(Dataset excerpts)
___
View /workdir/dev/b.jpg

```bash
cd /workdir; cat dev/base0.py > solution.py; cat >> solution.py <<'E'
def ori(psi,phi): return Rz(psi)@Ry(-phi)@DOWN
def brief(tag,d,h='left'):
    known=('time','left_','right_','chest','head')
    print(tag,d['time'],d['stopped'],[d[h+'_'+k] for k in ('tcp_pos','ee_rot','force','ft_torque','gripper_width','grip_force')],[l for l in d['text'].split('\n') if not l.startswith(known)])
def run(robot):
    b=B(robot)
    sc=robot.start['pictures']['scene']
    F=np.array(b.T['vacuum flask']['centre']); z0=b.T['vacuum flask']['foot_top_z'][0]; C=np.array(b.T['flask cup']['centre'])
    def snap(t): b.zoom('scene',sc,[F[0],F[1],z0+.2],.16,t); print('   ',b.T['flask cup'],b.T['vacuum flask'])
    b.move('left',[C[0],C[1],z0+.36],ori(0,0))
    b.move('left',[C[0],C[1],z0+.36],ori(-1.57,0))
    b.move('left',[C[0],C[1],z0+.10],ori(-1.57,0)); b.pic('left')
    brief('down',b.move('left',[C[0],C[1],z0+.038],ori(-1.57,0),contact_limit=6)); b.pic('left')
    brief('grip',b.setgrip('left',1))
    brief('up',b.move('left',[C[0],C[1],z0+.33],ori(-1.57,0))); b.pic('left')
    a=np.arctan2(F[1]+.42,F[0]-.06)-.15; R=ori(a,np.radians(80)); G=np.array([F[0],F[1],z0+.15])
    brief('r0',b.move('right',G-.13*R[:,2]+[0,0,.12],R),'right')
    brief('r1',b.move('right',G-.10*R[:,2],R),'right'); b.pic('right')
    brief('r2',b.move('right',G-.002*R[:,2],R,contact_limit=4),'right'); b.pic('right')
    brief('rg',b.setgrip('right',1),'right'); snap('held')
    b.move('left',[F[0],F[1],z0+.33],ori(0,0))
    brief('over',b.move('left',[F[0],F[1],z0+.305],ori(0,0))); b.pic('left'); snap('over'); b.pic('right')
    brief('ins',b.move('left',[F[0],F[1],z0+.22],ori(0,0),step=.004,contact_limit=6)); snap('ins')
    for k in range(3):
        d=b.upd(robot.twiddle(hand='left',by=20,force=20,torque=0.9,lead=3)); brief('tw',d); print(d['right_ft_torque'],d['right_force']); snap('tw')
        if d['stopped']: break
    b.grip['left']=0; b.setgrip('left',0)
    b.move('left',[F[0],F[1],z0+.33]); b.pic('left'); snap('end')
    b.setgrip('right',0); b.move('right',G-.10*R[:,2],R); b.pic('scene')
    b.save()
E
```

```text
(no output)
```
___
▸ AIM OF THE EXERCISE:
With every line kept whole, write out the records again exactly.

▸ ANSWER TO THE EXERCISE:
View /workdir/dev/b.jpg

```bash
cd /workdir; cat dev/base0.py > solution.py; cat >> solution.py <<'E'
def ori(psi,phi): return Rz(psi)@Ry(-phi)@DOWN
def brief(tag,d,h='left'):
    known=('time','left_','right_','chest','head')
    print(tag,d['time'],d['stopped'],[d[h+'_'+k] for k in ('tcp_pos','ee_rot','force','ft_torque','gripper_width','grip_force')],[l for l in d['text'].split('\n') if not l.startswith(known)])
def run(robot):
    b=B(robot)
    sc=robot.start['pictures']['scene']
    F=np.array(b.T['vacuum flask']['centre']); z0=b.T['vacuum flask']['foot_top_z'][0]; C=np.array(b.T['flask cup']['centre'])
    def snap(t): b.zoom('scene',sc,[F[0],F[1],z0+.2],.16,t); print('   ',b.T['flask cup'],b.T['vacuum flask'])
    b.move('left',[C[0],C[1],z0+.36],ori(0,0))
    b.move('left',[C[0],C[1],z0+.36],ori(-1.57,0))
    b.move('left',[C[0],C[1],z0+.10],ori(-1.57,0)); b.pic('left')
    brief('down',b.move('left',[C[0],C[1],z0+.038],ori(-1.57,0),contact_limit=6)); b.pic('left')
    brief('grip',b.setgrip('left',1))
    brief('up',b.move('left',[C[0],C[1],z0+.33],ori(-1.57,0))); b.pic('left')
    a=np.arctan2(F[1]+.42,F[0]-.06)-.15; R=ori(a,np.radians(80)); G=np.array([F[0],F[1],z0+.15])
    brief('r0',b.move('right',G-.13*R[:,2]+[0,0,.12],R),'right')
    brief('r1',b.move('right',G-.10*R[:,2],R),'right'); b.pic('right')
    brief('r2',b.move('right',G-.002*R[:,2],R,contact_limit=4),'right'); b.pic('right')
    brief('rg',b.setgrip('right',1),'right'); snap('held')
    b.move('left',[F[0],F[1],z0+.33],ori(0,0))
    brief('over',b.move('left',[F[0],F[1],z0+.305],ori(0,0))); b.pic('left'); snap('over'); b.pic('right')
    brief('ins',b.move('left',[F[0],F[1],z0+.22],ori(0,0),step=.004,contact_limit=6)); snap('ins')
    for k in range(3):
        d=b.upd(robot.twiddle(hand='left',by=20,force=20,torque=0.9,lead=3)); brief('tw',d); print(d['right_ft_torque'],d['right_force']); snap('tw')
        if d['stopped']: break
    b.grip['left']=0; b.setgrip('left',0)
    b.move('left',[F[0],F[1],z0+.33]); b.pic('left'); snap('end')
    b.setgrip('right',0); b.move('right',G-.10*R[:,2],R); b.pic('scene')
    b.save()
E
```

```text
(no output)
```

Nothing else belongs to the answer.